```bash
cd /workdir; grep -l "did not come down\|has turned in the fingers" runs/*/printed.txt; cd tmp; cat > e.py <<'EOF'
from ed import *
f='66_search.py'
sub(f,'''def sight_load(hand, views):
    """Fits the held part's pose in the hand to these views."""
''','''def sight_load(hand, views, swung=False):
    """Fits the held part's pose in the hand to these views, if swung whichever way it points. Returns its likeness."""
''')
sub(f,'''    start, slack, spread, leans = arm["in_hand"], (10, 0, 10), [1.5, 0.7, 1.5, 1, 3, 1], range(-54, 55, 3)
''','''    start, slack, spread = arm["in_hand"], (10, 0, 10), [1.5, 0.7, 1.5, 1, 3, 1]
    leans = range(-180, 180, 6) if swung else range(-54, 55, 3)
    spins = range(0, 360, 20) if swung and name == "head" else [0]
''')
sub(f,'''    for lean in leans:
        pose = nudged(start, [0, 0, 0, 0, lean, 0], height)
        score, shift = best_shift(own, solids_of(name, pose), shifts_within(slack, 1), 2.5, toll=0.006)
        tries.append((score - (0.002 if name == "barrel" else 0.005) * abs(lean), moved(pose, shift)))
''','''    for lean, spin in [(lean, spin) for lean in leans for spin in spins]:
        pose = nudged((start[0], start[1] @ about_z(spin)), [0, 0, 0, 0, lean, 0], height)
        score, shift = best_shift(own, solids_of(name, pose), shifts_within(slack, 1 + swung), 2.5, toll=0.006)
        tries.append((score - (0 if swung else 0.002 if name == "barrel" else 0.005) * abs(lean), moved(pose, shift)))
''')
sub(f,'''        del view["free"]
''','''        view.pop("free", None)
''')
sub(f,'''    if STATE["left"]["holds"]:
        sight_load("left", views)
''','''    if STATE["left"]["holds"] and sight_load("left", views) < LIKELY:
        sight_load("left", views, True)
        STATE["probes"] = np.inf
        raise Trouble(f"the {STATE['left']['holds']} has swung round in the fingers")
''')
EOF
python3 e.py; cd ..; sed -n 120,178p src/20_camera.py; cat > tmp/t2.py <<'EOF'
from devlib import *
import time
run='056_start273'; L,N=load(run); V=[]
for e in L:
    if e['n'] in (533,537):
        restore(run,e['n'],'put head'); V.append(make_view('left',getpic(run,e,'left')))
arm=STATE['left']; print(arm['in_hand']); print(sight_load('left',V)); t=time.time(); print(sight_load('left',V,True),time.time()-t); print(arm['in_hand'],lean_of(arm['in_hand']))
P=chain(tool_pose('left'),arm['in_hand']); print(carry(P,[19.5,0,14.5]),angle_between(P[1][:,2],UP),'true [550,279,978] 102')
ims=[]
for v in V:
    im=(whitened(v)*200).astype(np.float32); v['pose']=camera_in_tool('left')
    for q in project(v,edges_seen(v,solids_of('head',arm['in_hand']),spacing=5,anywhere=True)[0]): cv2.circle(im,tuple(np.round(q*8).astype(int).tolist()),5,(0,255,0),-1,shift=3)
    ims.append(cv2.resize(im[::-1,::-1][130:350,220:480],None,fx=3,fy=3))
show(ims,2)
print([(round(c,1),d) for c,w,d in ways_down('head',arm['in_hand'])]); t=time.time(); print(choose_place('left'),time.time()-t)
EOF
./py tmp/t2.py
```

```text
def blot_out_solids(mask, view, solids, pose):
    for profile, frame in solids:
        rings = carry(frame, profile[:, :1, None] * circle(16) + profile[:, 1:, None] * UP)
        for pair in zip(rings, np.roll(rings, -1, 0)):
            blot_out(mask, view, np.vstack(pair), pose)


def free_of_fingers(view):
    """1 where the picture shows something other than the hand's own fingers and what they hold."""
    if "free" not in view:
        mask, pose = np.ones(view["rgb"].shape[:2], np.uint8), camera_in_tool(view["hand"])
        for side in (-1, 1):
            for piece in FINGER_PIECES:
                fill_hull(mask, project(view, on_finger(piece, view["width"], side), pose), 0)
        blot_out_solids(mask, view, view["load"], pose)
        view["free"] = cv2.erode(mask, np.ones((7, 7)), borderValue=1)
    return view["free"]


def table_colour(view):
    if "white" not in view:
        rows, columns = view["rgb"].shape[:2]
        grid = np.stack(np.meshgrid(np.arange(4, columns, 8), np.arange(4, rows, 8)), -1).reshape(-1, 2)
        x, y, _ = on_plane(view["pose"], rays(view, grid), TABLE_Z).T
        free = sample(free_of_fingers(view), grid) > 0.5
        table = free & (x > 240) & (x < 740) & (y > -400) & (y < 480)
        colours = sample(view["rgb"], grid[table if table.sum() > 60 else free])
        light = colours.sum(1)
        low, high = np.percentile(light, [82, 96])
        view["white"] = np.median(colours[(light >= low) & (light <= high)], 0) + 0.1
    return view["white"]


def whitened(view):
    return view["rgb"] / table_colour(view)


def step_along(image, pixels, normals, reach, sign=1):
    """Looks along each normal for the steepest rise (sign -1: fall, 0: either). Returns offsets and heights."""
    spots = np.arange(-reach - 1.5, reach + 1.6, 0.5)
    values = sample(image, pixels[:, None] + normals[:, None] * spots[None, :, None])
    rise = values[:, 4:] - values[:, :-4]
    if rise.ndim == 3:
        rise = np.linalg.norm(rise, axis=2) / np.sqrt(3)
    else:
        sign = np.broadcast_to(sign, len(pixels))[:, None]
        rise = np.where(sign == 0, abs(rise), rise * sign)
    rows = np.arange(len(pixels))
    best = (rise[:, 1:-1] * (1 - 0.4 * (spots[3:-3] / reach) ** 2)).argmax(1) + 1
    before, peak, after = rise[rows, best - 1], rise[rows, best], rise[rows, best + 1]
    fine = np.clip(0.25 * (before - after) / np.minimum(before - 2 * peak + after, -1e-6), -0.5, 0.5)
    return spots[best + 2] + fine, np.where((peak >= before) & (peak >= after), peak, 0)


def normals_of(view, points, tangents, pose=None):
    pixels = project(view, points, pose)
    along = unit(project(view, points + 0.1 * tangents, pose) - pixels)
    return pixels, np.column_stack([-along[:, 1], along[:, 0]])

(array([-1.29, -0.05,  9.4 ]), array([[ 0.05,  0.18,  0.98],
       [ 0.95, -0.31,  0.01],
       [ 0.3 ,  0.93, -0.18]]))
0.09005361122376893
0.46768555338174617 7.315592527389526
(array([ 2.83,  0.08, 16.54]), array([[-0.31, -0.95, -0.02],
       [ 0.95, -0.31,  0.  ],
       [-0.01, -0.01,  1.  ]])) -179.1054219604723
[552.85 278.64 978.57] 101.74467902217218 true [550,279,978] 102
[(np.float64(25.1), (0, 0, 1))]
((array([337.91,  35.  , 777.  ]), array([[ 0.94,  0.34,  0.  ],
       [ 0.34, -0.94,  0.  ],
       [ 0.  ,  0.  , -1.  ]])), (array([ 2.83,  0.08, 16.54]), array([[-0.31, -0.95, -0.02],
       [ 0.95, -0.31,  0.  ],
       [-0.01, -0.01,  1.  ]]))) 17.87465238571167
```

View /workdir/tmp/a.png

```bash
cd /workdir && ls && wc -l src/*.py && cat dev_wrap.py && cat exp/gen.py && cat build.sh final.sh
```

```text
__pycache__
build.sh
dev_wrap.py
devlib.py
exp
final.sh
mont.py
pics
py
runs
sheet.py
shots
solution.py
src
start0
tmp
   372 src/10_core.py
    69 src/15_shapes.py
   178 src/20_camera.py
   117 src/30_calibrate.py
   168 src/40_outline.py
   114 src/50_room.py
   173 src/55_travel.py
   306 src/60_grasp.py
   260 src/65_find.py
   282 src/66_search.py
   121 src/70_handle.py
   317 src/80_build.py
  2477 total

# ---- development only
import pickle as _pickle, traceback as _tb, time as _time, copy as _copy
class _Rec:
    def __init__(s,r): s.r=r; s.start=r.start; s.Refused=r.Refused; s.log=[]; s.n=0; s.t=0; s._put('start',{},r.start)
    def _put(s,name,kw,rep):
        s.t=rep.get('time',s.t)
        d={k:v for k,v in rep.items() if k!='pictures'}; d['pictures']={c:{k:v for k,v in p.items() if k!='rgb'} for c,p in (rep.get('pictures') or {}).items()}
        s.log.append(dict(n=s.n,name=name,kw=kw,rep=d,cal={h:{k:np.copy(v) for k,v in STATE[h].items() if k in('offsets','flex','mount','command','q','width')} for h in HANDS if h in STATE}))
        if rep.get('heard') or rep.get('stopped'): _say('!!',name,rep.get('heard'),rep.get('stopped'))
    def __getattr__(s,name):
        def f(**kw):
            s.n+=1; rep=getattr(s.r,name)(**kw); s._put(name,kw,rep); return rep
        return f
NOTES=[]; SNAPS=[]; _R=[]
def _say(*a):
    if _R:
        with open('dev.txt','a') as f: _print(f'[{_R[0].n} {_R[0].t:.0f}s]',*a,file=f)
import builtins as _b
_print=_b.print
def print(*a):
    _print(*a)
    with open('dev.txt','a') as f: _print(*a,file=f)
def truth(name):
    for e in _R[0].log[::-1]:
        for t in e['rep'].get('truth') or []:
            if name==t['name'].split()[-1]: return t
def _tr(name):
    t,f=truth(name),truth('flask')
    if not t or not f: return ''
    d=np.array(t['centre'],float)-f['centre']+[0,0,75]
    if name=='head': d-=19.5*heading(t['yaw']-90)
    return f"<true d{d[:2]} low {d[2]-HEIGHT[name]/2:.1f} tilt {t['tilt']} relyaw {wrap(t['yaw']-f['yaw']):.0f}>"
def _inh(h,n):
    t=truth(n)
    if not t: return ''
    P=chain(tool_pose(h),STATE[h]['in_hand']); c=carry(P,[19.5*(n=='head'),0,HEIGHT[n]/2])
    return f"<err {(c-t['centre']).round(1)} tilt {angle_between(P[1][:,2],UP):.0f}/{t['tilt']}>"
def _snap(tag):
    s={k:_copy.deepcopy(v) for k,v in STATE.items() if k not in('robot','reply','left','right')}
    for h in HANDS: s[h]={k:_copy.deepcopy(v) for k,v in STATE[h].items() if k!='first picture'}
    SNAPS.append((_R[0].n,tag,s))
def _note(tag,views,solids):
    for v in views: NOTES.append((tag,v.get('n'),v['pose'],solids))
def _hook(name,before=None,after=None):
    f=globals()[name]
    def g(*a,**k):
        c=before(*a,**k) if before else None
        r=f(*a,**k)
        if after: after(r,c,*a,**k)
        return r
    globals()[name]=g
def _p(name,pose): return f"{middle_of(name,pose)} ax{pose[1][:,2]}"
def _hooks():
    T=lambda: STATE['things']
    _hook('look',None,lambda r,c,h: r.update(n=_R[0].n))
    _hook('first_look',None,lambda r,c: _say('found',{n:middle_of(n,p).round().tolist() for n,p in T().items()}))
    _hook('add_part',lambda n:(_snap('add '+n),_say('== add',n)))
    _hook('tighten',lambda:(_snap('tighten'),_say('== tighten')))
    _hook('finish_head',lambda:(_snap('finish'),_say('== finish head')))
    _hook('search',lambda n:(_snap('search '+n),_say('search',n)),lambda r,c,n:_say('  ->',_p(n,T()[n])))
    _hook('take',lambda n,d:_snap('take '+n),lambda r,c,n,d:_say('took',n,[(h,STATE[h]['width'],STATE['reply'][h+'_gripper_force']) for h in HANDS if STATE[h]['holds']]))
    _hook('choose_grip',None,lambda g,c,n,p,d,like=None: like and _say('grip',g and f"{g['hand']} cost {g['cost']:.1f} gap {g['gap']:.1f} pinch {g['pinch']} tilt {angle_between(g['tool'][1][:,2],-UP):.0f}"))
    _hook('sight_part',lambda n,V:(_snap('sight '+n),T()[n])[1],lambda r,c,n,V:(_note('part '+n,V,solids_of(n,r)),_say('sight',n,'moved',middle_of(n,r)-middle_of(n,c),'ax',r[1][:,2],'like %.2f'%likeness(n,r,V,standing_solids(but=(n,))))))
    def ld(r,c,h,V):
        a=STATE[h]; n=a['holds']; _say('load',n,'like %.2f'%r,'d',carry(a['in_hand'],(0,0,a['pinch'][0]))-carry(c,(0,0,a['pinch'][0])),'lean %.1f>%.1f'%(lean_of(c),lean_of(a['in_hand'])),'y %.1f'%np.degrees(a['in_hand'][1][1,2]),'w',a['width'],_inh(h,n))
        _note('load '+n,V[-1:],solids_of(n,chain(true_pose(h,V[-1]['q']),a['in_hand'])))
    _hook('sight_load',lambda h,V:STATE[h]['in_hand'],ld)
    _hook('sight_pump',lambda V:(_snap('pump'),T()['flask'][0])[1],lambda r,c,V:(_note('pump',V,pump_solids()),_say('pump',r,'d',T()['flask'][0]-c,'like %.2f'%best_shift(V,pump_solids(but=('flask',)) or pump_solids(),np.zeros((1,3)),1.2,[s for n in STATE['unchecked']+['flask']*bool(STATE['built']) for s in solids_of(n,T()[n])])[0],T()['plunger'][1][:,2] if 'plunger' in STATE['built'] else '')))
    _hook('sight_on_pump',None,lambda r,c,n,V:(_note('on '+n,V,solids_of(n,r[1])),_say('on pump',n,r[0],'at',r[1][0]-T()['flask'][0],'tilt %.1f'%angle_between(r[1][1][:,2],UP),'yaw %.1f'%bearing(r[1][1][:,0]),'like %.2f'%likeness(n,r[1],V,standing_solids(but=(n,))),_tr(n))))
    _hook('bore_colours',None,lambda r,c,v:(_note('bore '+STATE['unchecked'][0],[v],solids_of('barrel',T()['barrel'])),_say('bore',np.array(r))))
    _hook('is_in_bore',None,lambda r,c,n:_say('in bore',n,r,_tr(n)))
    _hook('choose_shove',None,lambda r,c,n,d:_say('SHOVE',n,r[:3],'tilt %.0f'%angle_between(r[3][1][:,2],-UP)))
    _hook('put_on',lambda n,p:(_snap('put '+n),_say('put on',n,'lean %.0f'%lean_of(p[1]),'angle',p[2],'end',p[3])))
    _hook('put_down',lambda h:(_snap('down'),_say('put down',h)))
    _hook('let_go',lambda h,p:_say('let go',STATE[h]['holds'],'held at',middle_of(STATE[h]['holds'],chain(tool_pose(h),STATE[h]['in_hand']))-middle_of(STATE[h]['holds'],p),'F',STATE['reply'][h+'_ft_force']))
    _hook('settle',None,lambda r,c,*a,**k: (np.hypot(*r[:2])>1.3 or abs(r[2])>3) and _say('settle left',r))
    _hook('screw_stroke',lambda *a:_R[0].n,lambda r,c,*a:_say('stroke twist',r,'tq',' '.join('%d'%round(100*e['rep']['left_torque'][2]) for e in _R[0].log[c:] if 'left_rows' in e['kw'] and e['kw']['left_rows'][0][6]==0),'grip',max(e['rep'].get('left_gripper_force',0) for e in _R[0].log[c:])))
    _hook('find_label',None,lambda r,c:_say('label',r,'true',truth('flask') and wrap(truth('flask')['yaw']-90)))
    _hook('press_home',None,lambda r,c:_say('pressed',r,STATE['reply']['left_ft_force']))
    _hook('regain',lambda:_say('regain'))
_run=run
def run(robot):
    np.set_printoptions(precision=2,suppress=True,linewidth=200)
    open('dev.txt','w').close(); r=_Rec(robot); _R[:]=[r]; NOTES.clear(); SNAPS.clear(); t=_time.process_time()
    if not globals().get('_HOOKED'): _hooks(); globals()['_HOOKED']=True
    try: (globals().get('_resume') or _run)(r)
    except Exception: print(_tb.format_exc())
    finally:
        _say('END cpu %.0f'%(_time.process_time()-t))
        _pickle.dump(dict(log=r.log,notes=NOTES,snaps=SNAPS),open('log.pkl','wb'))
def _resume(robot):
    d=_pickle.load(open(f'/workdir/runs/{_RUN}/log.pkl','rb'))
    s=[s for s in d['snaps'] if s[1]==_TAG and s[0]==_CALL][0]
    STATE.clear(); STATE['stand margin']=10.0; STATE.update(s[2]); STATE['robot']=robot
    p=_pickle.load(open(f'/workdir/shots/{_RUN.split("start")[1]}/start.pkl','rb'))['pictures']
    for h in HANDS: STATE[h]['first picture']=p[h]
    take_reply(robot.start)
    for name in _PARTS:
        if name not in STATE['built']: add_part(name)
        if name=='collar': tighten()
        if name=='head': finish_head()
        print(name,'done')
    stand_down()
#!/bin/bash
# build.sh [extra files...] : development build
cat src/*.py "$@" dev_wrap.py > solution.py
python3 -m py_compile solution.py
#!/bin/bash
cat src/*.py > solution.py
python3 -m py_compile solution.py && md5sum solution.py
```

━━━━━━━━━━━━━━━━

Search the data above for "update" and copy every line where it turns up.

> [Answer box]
    _hook('look',None,lambda r,c,h: r.update(n=_R[0].n))
    STATE.clear(); STATE['stand margin']=10.0; STATE.update(s[2]); STATE['robot']=robot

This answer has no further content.